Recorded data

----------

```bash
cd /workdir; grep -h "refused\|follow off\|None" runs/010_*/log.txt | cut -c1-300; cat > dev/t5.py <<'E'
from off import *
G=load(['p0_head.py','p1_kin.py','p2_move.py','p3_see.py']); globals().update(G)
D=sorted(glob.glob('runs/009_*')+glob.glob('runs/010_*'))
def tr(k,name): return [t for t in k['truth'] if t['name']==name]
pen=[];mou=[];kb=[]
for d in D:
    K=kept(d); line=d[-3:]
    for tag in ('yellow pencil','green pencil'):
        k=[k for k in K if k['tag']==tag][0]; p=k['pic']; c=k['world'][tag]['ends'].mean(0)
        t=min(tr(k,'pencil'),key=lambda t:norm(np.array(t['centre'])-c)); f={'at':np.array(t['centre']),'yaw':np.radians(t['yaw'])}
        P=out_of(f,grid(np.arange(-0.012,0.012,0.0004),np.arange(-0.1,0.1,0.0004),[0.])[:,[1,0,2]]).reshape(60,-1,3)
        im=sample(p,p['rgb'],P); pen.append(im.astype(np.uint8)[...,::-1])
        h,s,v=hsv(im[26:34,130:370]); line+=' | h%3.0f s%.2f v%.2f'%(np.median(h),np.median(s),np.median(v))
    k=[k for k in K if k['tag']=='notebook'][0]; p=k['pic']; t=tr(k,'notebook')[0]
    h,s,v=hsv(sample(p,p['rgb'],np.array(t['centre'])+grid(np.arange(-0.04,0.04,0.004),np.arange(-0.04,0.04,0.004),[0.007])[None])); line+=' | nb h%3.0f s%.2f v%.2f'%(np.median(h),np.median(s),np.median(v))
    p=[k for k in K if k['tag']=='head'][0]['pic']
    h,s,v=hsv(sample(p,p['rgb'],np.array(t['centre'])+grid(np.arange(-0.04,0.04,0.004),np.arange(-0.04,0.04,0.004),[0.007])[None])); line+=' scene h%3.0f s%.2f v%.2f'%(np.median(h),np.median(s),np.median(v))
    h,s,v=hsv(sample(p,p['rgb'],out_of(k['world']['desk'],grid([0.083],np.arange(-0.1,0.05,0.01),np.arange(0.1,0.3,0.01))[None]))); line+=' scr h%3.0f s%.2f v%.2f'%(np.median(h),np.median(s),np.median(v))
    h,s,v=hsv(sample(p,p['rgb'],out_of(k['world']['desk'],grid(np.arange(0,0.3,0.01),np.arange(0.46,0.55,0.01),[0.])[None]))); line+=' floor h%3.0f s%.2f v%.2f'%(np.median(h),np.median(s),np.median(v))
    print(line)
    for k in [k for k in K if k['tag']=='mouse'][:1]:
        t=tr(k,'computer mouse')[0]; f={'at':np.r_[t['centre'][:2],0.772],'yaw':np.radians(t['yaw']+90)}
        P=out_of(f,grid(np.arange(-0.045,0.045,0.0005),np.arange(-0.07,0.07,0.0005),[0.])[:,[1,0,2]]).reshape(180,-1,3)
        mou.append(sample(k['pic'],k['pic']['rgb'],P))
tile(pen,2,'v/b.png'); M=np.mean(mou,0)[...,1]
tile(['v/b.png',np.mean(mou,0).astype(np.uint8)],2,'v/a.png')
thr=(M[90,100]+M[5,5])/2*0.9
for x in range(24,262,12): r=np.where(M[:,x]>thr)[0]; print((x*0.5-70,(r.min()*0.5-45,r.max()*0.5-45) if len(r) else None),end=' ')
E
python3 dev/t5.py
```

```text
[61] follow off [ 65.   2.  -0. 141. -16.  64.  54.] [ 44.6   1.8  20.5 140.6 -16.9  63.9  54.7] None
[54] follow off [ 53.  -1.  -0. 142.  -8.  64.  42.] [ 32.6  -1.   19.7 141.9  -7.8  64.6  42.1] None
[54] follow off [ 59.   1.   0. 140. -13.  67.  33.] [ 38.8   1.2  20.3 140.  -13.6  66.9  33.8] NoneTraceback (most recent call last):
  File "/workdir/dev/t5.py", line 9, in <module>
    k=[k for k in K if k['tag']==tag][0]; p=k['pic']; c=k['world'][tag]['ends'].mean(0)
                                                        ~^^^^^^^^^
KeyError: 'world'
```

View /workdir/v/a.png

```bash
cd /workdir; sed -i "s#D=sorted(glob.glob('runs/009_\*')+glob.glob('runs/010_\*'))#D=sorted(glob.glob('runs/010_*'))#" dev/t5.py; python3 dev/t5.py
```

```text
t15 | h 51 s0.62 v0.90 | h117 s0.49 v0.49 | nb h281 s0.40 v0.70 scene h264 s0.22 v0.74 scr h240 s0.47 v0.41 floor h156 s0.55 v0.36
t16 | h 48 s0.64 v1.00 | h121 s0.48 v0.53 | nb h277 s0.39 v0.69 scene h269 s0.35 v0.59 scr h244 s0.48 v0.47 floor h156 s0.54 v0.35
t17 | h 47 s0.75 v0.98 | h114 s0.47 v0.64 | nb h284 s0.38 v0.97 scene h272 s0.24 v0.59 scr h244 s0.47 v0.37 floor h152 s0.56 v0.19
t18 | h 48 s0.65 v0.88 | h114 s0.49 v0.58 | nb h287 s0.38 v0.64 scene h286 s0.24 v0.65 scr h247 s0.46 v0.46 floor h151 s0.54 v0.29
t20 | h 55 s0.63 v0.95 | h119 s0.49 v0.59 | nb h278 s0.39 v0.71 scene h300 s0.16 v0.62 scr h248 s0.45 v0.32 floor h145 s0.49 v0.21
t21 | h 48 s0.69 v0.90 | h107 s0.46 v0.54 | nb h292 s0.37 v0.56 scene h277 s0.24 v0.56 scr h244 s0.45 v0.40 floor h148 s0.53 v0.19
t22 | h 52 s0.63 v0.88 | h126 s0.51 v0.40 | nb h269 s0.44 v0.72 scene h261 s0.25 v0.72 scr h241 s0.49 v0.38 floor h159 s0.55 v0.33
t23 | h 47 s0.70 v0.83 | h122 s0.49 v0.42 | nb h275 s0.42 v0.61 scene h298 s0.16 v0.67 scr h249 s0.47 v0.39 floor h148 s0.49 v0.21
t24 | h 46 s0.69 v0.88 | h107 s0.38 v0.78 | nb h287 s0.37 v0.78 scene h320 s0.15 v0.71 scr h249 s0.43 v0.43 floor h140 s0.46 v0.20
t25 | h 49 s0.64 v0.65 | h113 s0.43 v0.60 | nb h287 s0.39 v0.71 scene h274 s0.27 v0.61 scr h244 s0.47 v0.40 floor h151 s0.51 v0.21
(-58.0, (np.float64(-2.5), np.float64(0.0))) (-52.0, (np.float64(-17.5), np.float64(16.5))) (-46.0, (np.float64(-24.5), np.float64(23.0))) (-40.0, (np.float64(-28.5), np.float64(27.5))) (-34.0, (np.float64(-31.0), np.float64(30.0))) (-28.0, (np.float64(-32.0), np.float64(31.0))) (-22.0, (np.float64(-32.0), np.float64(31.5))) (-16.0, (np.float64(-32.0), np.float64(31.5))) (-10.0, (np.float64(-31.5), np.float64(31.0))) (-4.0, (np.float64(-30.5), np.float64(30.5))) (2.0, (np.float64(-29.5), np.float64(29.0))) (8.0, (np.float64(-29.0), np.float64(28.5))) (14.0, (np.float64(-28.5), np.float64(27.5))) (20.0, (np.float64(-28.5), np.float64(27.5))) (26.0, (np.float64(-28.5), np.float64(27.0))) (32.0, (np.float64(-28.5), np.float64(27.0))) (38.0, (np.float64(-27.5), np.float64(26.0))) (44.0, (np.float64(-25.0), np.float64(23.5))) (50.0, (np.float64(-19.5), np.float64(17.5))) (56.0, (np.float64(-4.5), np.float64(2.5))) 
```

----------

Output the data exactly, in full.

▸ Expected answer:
```bash
cd /workdir; grep -h "refused\|follow off\|None" runs/010_*/log.txt | cut -c1-300; cat > dev/t5.py <<'E'
from off import *
G=load(['p0_head.py','p1_kin.py','p2_move.py','p3_see.py']); globals().update(G)
D=sorted(glob.glob('runs/009_*')+glob.glob('runs/010_*'))
def tr(k,name): return [t for t in k['truth'] if t['name']==name]
pen=[];mou=[];kb=[]
for d in D:
    K=kept(d); line=d[-3:]
    for tag in ('yellow pencil','green pencil'):
        k=[k for k in K if k['tag']==tag][0]; p=k['pic']; c=k['world'][tag]['ends'].mean(0)
        t=min(tr(k,'pencil'),key=lambda t:norm(np.array(t['centre'])-c)); f={'at':np.array(t['centre']),'yaw':np.radians(t['yaw'])}
        P=out_of(f,grid(np.arange(-0.012,0.012,0.0004),np.arange(-0.1,0.1,0.0004),[0.])[:,[1,0,2]]).reshape(60,-1,3)
        im=sample(p,p['rgb'],P); pen.append(im.astype(np.uint8)[...,::-1])
        h,s,v=hsv(im[26:34,130:370]); line+=' | h%3.0f s%.2f v%.2f'%(np.median(h),np.median(s),np.median(v))
    k=[k for k in K if k['tag']=='notebook'][0]; p=k['pic']; t=tr(k,'notebook')[0]
    h,s,v=hsv(sample(p,p['rgb'],np.array(t['centre'])+grid(np.arange(-0.04,0.04,0.004),np.arange(-0.04,0.04,0.004),[0.007])[None])); line+=' | nb h%3.0f s%.2f v%.2f'%(np.median(h),np.median(s),np.median(v))
    p=[k for k in K if k['tag']=='head'][0]['pic']
    h,s,v=hsv(sample(p,p['rgb'],np.array(t['centre'])+grid(np.arange(-0.04,0.04,0.004),np.arange(-0.04,0.04,0.004),[0.007])[None])); line+=' scene h%3.0f s%.2f v%.2f'%(np.median(h),np.median(s),np.median(v))
    h,s,v=hsv(sample(p,p['rgb'],out_of(k['world']['desk'],grid([0.083],np.arange(-0.1,0.05,0.01),np.arange(0.1,0.3,0.01))[None]))); line+=' scr h%3.0f s%.2f v%.2f'%(np.median(h),np.median(s),np.median(v))
    h,s,v=hsv(sample(p,p['rgb'],out_of(k['world']['desk'],grid(np.arange(0,0.3,0.01),np.arange(0.46,0.55,0.01),[0.])[None]))); line+=' floor h%3.0f s%.2f v%.2f'%(np.median(h),np.median(s),np.median(v))
    print(line)
    for k in [k for k in K if k['tag']=='mouse'][:1]:
        t=tr(k,'computer mouse')[0]; f={'at':np.r_[t['centre'][:2],0.772],'yaw':np.radians(t['yaw']+90)}
        P=out_of(f,grid(np.arange(-0.045,0.045,0.0005),np.arange(-0.07,0.07,0.0005),[0.])[:,[1,0,2]]).reshape(180,-1,3)
        mou.append(sample(k['pic'],k['pic']['rgb'],P))
tile(pen,2,'v/b.png'); M=np.mean(mou,0)[...,1]
tile(['v/b.png',np.mean(mou,0).astype(np.uint8)],2,'v/a.png')
thr=(M[90,100]+M[5,5])/2*0.9
for x in range(24,262,12): r=np.where(M[:,x]>thr)[0]; print((x*0.5-70,(r.min()*0.5-45,r.max()*0.5-45) if len(r) else None),end=' ')
E
python3 dev/t5.py
```

```text
[61] follow off [ 65.   2.  -0. 141. -16.  64.  54.] [ 44.6   1.8  20.5 140.6 -16.9  63.9  54.7] None
[54] follow off [ 53.  -1.  -0. 142.  -8.  64.  42.] [ 32.6  -1.   19.7 141.9  -7.8  64.6  42.1] None
[54] follow off [ 59.   1.   0. 140. -13.  67.  33.] [ 38.8   1.2  20.3 140.  -13.6  66.9  33.8] NoneTraceback (most recent call last):
  File "/workdir/dev/t5.py", line 9, in <module>
    k=[k for k in K if k['tag']==tag][0]; p=k['pic']; c=k['world'][tag]['ends'].mean(0)
                                                        ~^^^^^^^^^
KeyError: 'world'
```

View /workdir/v/a.png

```bash
cd /workdir; sed -i "s#D=sorted(glob.glob('runs/009_\*')+glob.glob('runs/010_\*'))#D=sorted(glob.glob('runs/010_*'))#" dev/t5.py; python3 dev/t5.py
```

```text
t15 | h 51 s0.62 v0.90 | h117 s0.49 v0.49 | nb h281 s0.40 v0.70 scene h264 s0.22 v0.74 scr h240 s0.47 v0.41 floor h156 s0.55 v0.36
t16 | h 48 s0.64 v1.00 | h121 s0.48 v0.53 | nb h277 s0.39 v0.69 scene h269 s0.35 v0.59 scr h244 s0.48 v0.47 floor h156 s0.54 v0.35
t17 | h 47 s0.75 v0.98 | h114 s0.47 v0.64 | nb h284 s0.38 v0.97 scene h272 s0.24 v0.59 scr h244 s0.47 v0.37 floor h152 s0.56 v0.19
t18 | h 48 s0.65 v0.88 | h114 s0.49 v0.58 | nb h287 s0.38 v0.64 scene h286 s0.24 v0.65 scr h247 s0.46 v0.46 floor h151 s0.54 v0.29
t20 | h 55 s0.63 v0.95 | h119 s0.49 v0.59 | nb h278 s0.39 v0.71 scene h300 s0.16 v0.62 scr h248 s0.45 v0.32 floor h145 s0.49 v0.21
t21 | h 48 s0.69 v0.90 | h107 s0.46 v0.54 | nb h292 s0.37 v0.56 scene h277 s0.24 v0.56 scr h244 s0.45 v0.40 floor h148 s0.53 v0.19
t22 | h 52 s0.63 v0.88 | h126 s0.51 v0.40 | nb h269 s0.44 v0.72 scene h261 s0.25 v0.72 scr h241 s0.49 v0.38 floor h159 s0.55 v0.33
t23 | h 47 s0.70 v0.83 | h122 s0.49 v0.42 | nb h275 s0.42 v0.61 scene h298 s0.16 v0.67 scr h249 s0.47 v0.39 floor h148 s0.49 v0.21
t24 | h 46 s0.69 v0.88 | h107 s0.38 v0.78 | nb h287 s0.37 v0.78 scene h320 s0.15 v0.71 scr h249 s0.43 v0.43 floor h140 s0.46 v0.20
t25 | h 49 s0.64 v0.65 | h113 s0.43 v0.60 | nb h287 s0.39 v0.71 scene h274 s0.27 v0.61 scr h244 s0.47 v0.40 floor h151 s0.51 v0.21
(-58.0, (np.float64(-2.5), np.float64(0.0))) (-52.0, (np.float64(-17.5), np.float64(16.5))) (-46.0, (np.float64(-24.5), np.float64(23.0))) (-40.0, (np.float64(-28.5), np.float64(27.5))) (-34.0, (np.float64(-31.0), np.float64(30.0))) (-28.0, (np.float64(-32.0), np.float64(31.0))) (-22.0, (np.float64(-32.0), np.float64(31.5))) (-16.0, (np.float64(-32.0), np.float64(31.5))) (-10.0, (np.float64(-31.5), np.float64(31.0))) (-4.0, (np.float64(-30.5), np.float64(30.5))) (2.0, (np.float64(-29.5), np.float64(29.0))) (8.0, (np.float64(-29.0), np.float64(28.5))) (14.0, (np.float64(-28.5), np.float64(27.5))) (20.0, (np.float64(-28.5), np.float64(27.5))) (26.0, (np.float64(-28.5), np.float64(27.0))) (32.0, (np.float64(-28.5), np.float64(27.0))) (38.0, (np.float64(-27.5), np.float64(26.0))) (44.0, (np.float64(-25.0), np.float64(23.5))) (50.0, (np.float64(-19.5), np.float64(17.5))) (56.0, (np.float64(-4.5), np.float64(2.5))) 
```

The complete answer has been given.